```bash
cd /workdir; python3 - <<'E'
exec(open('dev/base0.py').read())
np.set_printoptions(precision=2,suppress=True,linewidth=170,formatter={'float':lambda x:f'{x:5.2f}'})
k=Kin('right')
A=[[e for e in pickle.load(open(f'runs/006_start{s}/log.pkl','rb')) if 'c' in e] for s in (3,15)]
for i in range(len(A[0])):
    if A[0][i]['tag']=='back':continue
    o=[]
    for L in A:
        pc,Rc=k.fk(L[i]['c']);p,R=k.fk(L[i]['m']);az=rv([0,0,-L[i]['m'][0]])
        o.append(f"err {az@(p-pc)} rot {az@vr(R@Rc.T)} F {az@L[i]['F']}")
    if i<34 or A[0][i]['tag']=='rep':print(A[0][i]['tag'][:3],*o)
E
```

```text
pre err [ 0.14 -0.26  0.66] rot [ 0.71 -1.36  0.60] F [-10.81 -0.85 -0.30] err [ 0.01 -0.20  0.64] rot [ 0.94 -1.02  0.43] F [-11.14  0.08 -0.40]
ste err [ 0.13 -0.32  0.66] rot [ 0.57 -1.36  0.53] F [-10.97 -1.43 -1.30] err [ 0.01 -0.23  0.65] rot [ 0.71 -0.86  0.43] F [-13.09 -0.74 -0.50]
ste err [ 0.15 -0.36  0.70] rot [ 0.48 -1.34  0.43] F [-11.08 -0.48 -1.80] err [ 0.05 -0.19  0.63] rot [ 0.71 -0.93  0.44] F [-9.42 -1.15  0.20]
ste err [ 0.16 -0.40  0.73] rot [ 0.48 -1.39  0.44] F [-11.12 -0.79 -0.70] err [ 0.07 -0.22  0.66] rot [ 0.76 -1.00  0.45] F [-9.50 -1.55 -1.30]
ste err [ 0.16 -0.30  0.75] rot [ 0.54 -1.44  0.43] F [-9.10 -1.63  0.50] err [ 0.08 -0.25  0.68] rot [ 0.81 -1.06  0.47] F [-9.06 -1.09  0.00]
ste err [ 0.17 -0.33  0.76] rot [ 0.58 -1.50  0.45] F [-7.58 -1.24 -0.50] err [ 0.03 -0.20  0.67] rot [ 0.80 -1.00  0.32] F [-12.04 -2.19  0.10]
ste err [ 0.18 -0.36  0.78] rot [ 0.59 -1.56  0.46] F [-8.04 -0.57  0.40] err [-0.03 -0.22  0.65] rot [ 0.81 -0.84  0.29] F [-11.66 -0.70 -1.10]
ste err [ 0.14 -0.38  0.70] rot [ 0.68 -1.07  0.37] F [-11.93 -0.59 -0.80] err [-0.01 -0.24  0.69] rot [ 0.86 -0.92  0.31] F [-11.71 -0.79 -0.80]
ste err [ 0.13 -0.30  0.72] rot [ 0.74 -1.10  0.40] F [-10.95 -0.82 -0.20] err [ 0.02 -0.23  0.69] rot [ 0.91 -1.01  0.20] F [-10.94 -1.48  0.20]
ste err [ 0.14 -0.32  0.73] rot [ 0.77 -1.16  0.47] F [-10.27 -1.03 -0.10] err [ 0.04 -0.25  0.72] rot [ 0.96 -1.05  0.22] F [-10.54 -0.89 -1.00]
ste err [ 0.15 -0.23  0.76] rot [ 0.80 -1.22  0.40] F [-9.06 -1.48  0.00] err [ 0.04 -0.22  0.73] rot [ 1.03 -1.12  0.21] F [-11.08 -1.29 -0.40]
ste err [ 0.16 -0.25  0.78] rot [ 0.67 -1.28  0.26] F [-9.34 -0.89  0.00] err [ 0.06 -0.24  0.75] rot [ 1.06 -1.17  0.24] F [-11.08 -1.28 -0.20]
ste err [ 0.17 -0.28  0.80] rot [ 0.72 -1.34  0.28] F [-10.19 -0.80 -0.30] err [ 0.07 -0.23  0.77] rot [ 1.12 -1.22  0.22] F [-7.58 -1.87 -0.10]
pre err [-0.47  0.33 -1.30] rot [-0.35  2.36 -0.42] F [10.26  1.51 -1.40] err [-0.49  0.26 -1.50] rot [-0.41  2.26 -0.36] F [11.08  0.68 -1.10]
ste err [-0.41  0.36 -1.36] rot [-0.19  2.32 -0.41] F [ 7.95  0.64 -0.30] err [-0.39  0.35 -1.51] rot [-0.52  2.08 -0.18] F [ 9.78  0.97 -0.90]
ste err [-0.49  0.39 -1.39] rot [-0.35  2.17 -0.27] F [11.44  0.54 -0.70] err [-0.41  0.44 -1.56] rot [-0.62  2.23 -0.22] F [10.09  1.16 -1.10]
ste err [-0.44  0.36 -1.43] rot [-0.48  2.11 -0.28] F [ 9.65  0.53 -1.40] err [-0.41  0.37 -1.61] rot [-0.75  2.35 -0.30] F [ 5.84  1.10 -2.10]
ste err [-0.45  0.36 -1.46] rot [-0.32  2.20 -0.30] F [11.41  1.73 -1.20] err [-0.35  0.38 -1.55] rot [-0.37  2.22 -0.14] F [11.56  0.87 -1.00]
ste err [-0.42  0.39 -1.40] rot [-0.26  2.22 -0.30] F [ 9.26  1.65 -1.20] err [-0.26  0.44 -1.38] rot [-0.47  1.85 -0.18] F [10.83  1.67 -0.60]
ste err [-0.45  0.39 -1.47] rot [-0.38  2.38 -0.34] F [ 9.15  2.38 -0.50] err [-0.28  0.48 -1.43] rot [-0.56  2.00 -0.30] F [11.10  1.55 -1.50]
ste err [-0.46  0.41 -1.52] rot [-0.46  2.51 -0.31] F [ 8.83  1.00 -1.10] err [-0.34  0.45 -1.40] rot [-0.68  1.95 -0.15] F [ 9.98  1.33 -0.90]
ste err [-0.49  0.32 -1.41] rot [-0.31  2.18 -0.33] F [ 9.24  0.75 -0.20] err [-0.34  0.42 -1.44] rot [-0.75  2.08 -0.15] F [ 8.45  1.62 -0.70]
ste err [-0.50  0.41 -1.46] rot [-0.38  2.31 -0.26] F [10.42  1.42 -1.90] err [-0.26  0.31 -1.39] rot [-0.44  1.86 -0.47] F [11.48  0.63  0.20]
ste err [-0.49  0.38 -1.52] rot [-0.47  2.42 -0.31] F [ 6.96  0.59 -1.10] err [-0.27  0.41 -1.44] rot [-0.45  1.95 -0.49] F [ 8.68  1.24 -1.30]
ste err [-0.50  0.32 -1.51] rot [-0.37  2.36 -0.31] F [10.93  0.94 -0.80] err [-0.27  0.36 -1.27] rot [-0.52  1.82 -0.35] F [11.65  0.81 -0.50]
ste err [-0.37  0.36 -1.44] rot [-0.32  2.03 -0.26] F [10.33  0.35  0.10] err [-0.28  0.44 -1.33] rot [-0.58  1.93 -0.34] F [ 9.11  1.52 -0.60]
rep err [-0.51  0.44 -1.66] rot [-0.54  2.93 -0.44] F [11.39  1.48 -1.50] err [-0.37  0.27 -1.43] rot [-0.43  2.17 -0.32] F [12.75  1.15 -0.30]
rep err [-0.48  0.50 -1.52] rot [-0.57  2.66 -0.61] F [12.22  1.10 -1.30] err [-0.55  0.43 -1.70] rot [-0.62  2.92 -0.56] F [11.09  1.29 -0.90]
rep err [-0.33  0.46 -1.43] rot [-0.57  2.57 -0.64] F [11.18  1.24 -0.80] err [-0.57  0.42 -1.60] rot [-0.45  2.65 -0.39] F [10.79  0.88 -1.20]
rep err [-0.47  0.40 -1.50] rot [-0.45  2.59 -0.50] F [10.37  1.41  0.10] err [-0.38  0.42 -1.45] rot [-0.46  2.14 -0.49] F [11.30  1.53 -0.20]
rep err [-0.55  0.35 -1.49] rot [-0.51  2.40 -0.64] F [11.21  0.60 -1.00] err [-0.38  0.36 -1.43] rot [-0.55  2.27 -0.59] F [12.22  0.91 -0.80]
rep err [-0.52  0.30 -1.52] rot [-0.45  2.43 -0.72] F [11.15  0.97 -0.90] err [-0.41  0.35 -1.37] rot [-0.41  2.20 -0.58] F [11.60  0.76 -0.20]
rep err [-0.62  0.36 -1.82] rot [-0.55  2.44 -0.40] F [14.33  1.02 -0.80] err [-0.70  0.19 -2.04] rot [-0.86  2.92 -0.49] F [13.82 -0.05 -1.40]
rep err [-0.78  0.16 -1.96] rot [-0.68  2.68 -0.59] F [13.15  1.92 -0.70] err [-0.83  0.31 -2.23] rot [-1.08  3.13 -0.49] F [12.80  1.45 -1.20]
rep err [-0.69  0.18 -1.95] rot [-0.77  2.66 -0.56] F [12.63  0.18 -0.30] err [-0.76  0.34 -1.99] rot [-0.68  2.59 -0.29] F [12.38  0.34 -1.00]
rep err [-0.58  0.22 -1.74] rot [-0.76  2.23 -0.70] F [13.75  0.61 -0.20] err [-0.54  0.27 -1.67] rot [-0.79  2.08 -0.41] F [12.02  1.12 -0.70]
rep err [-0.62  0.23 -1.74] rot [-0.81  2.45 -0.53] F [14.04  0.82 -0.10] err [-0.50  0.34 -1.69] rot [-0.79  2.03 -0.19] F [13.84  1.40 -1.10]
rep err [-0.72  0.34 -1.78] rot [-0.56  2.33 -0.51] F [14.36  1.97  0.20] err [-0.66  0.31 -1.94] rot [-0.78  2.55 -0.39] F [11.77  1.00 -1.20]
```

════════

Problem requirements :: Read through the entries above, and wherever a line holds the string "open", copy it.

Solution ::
exec(open('dev/base0.py').read())
A=[[e for e in pickle.load(open(f'runs/006_start{s}/log.pkl','rb')) if 'c' in e] for s in (3,15)]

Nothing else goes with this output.